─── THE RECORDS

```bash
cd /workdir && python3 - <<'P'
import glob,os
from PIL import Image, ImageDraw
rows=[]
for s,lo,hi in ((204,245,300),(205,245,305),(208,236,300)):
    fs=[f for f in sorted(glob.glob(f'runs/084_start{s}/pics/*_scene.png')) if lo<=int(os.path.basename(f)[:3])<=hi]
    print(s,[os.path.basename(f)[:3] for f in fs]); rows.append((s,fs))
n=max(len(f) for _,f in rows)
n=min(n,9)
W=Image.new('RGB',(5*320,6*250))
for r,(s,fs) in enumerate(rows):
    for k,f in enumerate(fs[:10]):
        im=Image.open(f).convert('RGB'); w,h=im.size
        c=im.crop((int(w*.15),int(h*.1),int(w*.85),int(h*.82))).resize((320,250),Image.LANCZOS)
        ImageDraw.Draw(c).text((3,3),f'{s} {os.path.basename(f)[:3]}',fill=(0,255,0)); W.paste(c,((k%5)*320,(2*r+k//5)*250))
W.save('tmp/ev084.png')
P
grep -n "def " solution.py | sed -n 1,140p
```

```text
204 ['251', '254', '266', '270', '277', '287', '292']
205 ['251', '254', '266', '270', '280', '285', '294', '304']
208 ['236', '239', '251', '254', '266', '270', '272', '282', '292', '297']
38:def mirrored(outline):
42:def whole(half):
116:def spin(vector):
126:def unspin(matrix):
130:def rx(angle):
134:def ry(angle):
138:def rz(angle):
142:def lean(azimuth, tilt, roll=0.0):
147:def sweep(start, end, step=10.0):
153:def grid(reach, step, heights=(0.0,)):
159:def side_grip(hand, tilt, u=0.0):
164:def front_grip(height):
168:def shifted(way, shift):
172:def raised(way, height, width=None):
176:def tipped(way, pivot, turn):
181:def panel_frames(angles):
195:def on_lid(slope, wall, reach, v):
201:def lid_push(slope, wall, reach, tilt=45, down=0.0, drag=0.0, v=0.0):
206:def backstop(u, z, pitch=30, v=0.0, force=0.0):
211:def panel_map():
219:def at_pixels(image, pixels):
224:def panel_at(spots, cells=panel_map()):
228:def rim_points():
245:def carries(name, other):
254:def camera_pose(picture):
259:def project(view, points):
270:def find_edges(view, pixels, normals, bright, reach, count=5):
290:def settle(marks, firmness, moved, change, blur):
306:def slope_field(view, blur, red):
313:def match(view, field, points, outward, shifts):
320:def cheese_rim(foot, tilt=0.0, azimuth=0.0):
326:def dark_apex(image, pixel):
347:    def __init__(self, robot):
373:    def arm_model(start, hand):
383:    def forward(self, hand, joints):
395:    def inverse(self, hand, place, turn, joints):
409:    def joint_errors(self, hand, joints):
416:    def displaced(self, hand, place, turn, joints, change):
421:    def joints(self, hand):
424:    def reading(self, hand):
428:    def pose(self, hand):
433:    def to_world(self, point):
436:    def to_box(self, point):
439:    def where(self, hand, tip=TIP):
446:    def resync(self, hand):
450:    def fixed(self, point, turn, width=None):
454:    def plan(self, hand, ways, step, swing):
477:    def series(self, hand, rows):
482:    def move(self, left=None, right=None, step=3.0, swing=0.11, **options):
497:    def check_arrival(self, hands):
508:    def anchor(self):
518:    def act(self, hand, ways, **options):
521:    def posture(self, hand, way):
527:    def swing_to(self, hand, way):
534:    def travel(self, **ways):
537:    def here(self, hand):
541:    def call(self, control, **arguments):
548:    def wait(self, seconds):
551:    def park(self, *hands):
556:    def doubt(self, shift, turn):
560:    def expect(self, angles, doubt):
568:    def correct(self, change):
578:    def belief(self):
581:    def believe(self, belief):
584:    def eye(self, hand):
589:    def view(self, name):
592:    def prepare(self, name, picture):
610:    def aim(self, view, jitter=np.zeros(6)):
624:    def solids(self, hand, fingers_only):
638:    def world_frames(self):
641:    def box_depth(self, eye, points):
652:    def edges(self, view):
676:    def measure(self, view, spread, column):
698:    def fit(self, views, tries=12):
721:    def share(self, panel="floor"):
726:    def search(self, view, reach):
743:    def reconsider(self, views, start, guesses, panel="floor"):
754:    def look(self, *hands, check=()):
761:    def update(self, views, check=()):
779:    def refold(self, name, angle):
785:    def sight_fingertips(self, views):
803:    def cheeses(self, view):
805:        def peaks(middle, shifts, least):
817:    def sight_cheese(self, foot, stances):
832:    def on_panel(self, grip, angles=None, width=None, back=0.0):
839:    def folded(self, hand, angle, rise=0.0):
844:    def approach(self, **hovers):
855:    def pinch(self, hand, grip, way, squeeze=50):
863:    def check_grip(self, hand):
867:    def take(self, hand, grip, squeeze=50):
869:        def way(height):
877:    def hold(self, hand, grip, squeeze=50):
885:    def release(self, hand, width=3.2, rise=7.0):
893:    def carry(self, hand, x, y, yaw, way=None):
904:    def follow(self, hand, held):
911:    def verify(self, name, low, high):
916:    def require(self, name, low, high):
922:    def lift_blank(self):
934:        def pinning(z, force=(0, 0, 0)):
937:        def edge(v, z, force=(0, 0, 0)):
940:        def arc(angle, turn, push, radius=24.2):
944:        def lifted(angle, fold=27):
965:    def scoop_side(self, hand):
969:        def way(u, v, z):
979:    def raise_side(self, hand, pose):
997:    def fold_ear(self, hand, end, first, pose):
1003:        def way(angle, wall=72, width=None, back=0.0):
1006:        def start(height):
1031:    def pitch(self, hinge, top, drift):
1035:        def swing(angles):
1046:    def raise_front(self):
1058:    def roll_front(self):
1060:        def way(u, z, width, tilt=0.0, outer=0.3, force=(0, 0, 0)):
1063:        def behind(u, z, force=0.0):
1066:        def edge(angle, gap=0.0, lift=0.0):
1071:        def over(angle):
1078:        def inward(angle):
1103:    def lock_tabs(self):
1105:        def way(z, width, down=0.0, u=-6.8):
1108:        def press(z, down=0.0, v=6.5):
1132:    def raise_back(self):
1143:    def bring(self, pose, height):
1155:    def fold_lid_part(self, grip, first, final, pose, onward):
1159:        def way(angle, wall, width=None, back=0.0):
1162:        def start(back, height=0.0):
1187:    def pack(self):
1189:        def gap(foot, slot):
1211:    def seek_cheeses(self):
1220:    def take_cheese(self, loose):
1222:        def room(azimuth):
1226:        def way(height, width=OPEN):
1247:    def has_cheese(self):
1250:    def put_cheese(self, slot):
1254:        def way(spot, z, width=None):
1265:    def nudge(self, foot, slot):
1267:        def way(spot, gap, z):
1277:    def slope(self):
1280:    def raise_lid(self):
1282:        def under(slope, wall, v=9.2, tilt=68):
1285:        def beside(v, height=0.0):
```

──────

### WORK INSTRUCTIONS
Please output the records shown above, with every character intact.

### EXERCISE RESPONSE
```bash
cd /workdir && python3 - <<'P'
import glob,os
from PIL import Image, ImageDraw
rows=[]
for s,lo,hi in ((204,245,300),(205,245,305),(208,236,300)):
    fs=[f for f in sorted(glob.glob(f'runs/084_start{s}/pics/*_scene.png')) if lo<=int(os.path.basename(f)[:3])<=hi]
    print(s,[os.path.basename(f)[:3] for f in fs]); rows.append((s,fs))
n=max(len(f) for _,f in rows)
n=min(n,9)
W=Image.new('RGB',(5*320,6*250))
for r,(s,fs) in enumerate(rows):
    for k,f in enumerate(fs[:10]):
        im=Image.open(f).convert('RGB'); w,h=im.size
        c=im.crop((int(w*.15),int(h*.1),int(w*.85),int(h*.82))).resize((320,250),Image.LANCZOS)
        ImageDraw.Draw(c).text((3,3),f'{s} {os.path.basename(f)[:3]}',fill=(0,255,0)); W.paste(c,((k%5)*320,(2*r+k//5)*250))
W.save('tmp/ev084.png')
P
grep -n "def " solution.py | sed -n 1,140p
```

```text
204 ['251', '254', '266', '270', '277', '287', '292']
205 ['251', '254', '266', '270', '280', '285', '294', '304']
208 ['236', '239', '251', '254', '266', '270', '272', '282', '292', '297']
38:def mirrored(outline):
42:def whole(half):
116:def spin(vector):
126:def unspin(matrix):
130:def rx(angle):
134:def ry(angle):
138:def rz(angle):
142:def lean(azimuth, tilt, roll=0.0):
147:def sweep(start, end, step=10.0):
153:def grid(reach, step, heights=(0.0,)):
159:def side_grip(hand, tilt, u=0.0):
164:def front_grip(height):
168:def shifted(way, shift):
172:def raised(way, height, width=None):
176:def tipped(way, pivot, turn):
181:def panel_frames(angles):
195:def on_lid(slope, wall, reach, v):
201:def lid_push(slope, wall, reach, tilt=45, down=0.0, drag=0.0, v=0.0):
206:def backstop(u, z, pitch=30, v=0.0, force=0.0):
211:def panel_map():
219:def at_pixels(image, pixels):
224:def panel_at(spots, cells=panel_map()):
228:def rim_points():
245:def carries(name, other):
254:def camera_pose(picture):
259:def project(view, points):
270:def find_edges(view, pixels, normals, bright, reach, count=5):
290:def settle(marks, firmness, moved, change, blur):
306:def slope_field(view, blur, red):
313:def match(view, field, points, outward, shifts):
320:def cheese_rim(foot, tilt=0.0, azimuth=0.0):
326:def dark_apex(image, pixel):
347:    def __init__(self, robot):
373:    def arm_model(start, hand):
383:    def forward(self, hand, joints):
395:    def inverse(self, hand, place, turn, joints):
409:    def joint_errors(self, hand, joints):
416:    def displaced(self, hand, place, turn, joints, change):
421:    def joints(self, hand):
424:    def reading(self, hand):
428:    def pose(self, hand):
433:    def to_world(self, point):
436:    def to_box(self, point):
439:    def where(self, hand, tip=TIP):
446:    def resync(self, hand):
450:    def fixed(self, point, turn, width=None):
454:    def plan(self, hand, ways, step, swing):
477:    def series(self, hand, rows):
482:    def move(self, left=None, right=None, step=3.0, swing=0.11, **options):
497:    def check_arrival(self, hands):
508:    def anchor(self):
518:    def act(self, hand, ways, **options):
521:    def posture(self, hand, way):
527:    def swing_to(self, hand, way):
534:    def travel(self, **ways):
537:    def here(self, hand):
541:    def call(self, control, **arguments):
548:    def wait(self, seconds):
551:    def park(self, *hands):
556:    def doubt(self, shift, turn):
560:    def expect(self, angles, doubt):
568:    def correct(self, change):
578:    def belief(self):
581:    def believe(self, belief):
584:    def eye(self, hand):
589:    def view(self, name):
592:    def prepare(self, name, picture):
610:    def aim(self, view, jitter=np.zeros(6)):
624:    def solids(self, hand, fingers_only):
638:    def world_frames(self):
641:    def box_depth(self, eye, points):
652:    def edges(self, view):
676:    def measure(self, view, spread, column):
698:    def fit(self, views, tries=12):
721:    def share(self, panel="floor"):
726:    def search(self, view, reach):
743:    def reconsider(self, views, start, guesses, panel="floor"):
754:    def look(self, *hands, check=()):
761:    def update(self, views, check=()):
779:    def refold(self, name, angle):
785:    def sight_fingertips(self, views):
803:    def cheeses(self, view):
805:        def peaks(middle, shifts, least):
817:    def sight_cheese(self, foot, stances):
832:    def on_panel(self, grip, angles=None, width=None, back=0.0):
839:    def folded(self, hand, angle, rise=0.0):
844:    def approach(self, **hovers):
855:    def pinch(self, hand, grip, way, squeeze=50):
863:    def check_grip(self, hand):
867:    def take(self, hand, grip, squeeze=50):
869:        def way(height):
877:    def hold(self, hand, grip, squeeze=50):
885:    def release(self, hand, width=3.2, rise=7.0):
893:    def carry(self, hand, x, y, yaw, way=None):
904:    def follow(self, hand, held):
911:    def verify(self, name, low, high):
916:    def require(self, name, low, high):
922:    def lift_blank(self):
934:        def pinning(z, force=(0, 0, 0)):
937:        def edge(v, z, force=(0, 0, 0)):
940:        def arc(angle, turn, push, radius=24.2):
944:        def lifted(angle, fold=27):
965:    def scoop_side(self, hand):
969:        def way(u, v, z):
979:    def raise_side(self, hand, pose):
997:    def fold_ear(self, hand, end, first, pose):
1003:        def way(angle, wall=72, width=None, back=0.0):
1006:        def start(height):
1031:    def pitch(self, hinge, top, drift):
1035:        def swing(angles):
1046:    def raise_front(self):
1058:    def roll_front(self):
1060:        def way(u, z, width, tilt=0.0, outer=0.3, force=(0, 0, 0)):
1063:        def behind(u, z, force=0.0):
1066:        def edge(angle, gap=0.0, lift=0.0):
1071:        def over(angle):
1078:        def inward(angle):
1103:    def lock_tabs(self):
1105:        def way(z, width, down=0.0, u=-6.8):
1108:        def press(z, down=0.0, v=6.5):
1132:    def raise_back(self):
1143:    def bring(self, pose, height):
1155:    def fold_lid_part(self, grip, first, final, pose, onward):
1159:        def way(angle, wall, width=None, back=0.0):
1162:        def start(back, height=0.0):
1187:    def pack(self):
1189:        def gap(foot, slot):
1211:    def seek_cheeses(self):
1220:    def take_cheese(self, loose):
1222:        def room(azimuth):
1226:        def way(height, width=OPEN):
1247:    def has_cheese(self):
1250:    def put_cheese(self, slot):
1254:        def way(spot, z, width=None):
1265:    def nudge(self, foot, slot):
1267:        def way(spot, gap, z):
1277:    def slope(self):
1280:    def raise_lid(self):
1282:        def under(slope, wall, v=9.2, tilt=68):
1285:        def beside(v, height=0.0):
```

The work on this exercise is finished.